On August 21, 2025, the SEC named Judge Margaret Ryan as its new Director of Enforcement. With her background in law and a reputation for structure, many industry experts expect her to take the reins with a back-to-basics mindset: focusing on fraud, market manipulation, and insider trading instead of sweeping, industry-wide crackdowns.
With Judge Ryan in charge, the SEC looks likely to shift away from the so-called “regulation by enforcement” approach. Instead, actions should stick closer to the law, making the whole process more predictable and transparent—with less second-guessing and more accountability for individuals. The big goal here is to keep retail investors protected and give everyone clearer compliance expectations.

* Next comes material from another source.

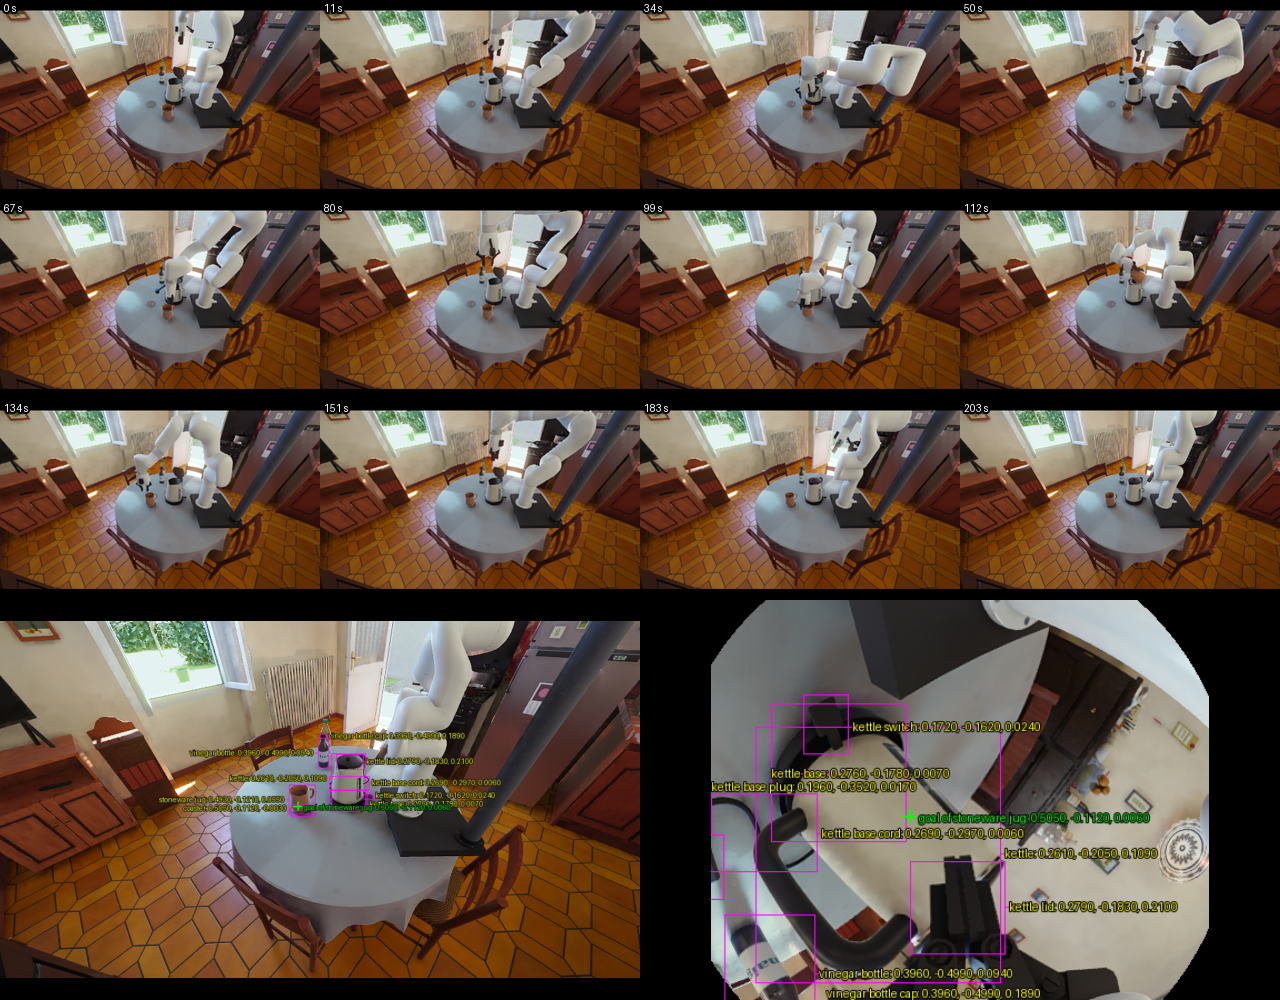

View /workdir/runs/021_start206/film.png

For private equity funds, the appointment of Judge Margaret Ryan signals the promise of a more stable and predictable enforcement landscape. Firms that maintain robust internal controls and adhere to sound compliance protocols may find the Division of Enforcement’s renewed focus on clear violations—such as fraud and market manipulation—favorable to their operations. Under this leadership, there is an expectation that aggressive enforcement actions targeting technical infractions will diminish, with the Division instead prioritizing a transparent, rule-based process firmly grounded in existing statutory requirements. This approach is likely to reduce regulatory uncertainty and foster an environment where firms that faithfully observe securities laws are less exposed to unexpected enforcement initiatives.